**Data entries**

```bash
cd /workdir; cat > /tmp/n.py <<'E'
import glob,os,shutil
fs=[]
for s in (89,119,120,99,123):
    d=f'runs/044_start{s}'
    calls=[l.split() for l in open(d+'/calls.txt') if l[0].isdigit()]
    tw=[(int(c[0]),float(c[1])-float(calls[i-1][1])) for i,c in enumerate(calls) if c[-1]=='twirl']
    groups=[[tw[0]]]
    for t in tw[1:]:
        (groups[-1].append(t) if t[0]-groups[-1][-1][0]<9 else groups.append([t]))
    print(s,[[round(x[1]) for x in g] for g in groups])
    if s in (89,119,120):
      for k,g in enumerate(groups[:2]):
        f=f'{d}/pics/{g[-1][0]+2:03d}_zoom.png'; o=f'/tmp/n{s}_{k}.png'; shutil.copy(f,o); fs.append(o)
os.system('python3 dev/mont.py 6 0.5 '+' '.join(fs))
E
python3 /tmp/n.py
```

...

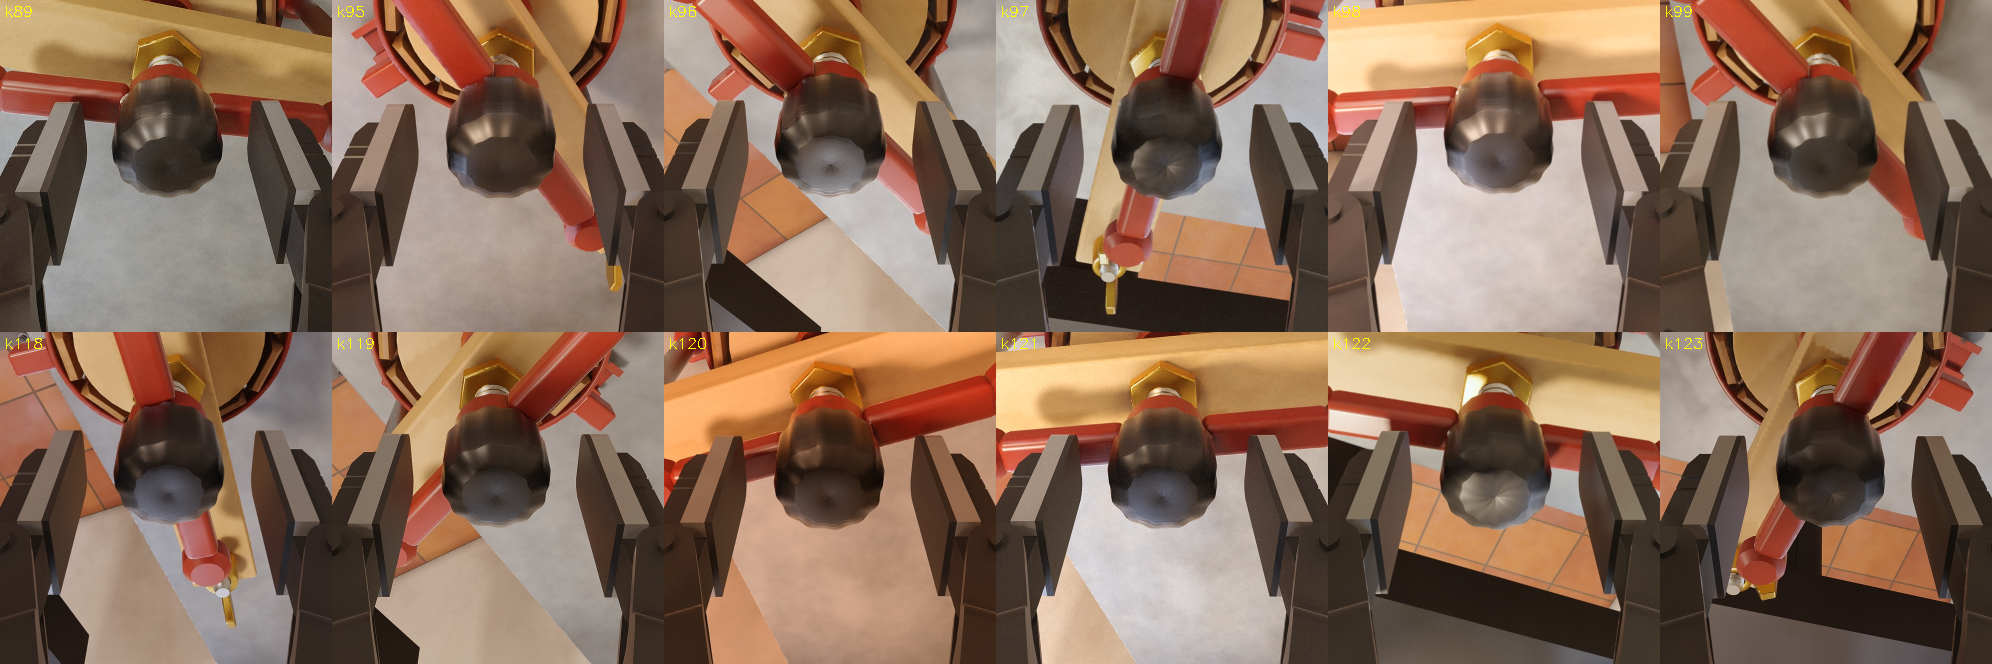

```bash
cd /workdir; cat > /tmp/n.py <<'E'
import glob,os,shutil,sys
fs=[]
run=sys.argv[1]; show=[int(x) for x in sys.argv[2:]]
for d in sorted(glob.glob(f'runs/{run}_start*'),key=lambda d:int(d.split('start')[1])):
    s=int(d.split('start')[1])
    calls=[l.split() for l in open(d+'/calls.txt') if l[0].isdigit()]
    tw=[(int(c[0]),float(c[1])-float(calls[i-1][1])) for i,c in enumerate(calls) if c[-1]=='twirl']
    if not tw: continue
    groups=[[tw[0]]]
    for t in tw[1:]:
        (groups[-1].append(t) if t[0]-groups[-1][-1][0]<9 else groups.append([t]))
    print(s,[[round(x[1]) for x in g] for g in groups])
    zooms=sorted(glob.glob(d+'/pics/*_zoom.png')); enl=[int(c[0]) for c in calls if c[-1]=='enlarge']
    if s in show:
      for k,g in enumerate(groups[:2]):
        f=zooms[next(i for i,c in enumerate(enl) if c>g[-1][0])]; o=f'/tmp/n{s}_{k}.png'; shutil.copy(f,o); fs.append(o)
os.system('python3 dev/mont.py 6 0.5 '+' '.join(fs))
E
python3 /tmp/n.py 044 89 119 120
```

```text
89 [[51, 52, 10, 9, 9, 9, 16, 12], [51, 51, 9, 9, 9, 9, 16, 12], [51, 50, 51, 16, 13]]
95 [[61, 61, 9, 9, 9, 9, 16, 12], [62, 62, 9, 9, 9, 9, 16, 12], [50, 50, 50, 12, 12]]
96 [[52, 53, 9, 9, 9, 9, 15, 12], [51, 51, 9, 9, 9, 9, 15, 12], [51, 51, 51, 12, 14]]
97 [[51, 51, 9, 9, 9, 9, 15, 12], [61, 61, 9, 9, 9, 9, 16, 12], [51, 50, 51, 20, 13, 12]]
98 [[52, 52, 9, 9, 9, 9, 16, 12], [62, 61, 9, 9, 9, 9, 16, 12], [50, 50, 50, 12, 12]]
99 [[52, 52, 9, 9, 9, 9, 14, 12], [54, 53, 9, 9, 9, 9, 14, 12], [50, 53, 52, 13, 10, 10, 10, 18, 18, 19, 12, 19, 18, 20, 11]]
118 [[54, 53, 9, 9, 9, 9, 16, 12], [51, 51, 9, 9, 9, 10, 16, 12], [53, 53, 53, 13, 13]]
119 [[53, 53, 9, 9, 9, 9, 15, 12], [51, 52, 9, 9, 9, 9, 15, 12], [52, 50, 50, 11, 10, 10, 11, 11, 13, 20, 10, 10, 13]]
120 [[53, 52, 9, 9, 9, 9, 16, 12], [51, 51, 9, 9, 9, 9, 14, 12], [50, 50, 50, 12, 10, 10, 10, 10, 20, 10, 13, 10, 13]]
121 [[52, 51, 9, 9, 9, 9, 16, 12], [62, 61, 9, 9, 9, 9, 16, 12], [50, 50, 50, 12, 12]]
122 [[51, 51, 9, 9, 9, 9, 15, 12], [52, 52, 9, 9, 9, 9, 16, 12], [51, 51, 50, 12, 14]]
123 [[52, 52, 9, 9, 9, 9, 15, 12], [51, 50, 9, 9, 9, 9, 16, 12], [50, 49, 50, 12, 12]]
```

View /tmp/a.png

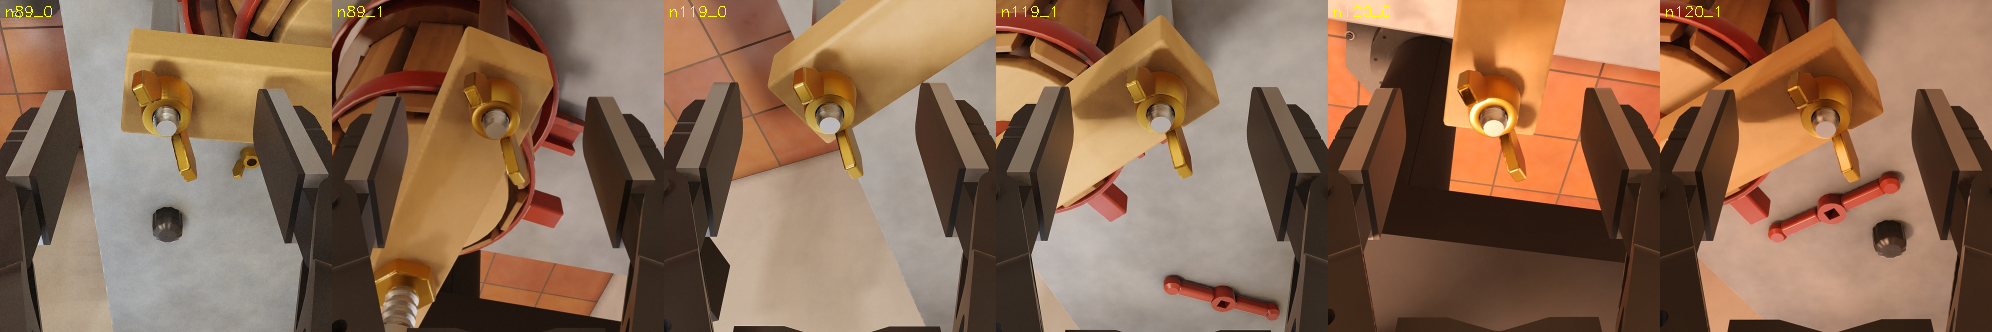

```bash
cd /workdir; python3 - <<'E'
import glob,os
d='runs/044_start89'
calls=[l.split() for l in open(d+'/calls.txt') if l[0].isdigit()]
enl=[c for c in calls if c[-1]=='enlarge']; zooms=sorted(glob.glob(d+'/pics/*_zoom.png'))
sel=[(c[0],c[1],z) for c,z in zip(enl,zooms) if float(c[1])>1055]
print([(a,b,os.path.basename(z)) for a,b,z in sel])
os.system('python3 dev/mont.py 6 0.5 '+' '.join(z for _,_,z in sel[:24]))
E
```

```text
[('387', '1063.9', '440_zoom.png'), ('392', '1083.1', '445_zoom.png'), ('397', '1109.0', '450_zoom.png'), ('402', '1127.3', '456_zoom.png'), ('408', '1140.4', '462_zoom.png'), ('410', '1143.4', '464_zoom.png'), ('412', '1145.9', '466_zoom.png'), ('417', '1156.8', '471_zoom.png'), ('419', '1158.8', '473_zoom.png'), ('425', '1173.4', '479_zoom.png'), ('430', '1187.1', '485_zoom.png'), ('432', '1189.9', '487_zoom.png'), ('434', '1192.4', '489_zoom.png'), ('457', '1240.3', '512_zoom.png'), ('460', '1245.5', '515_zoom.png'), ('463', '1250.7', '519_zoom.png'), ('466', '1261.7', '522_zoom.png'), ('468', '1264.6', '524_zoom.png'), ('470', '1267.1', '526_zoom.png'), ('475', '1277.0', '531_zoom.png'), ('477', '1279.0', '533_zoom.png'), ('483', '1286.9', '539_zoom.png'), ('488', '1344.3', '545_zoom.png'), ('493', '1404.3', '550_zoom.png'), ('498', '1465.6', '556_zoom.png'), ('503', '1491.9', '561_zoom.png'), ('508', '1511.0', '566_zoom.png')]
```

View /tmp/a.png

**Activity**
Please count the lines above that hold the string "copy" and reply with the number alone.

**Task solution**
2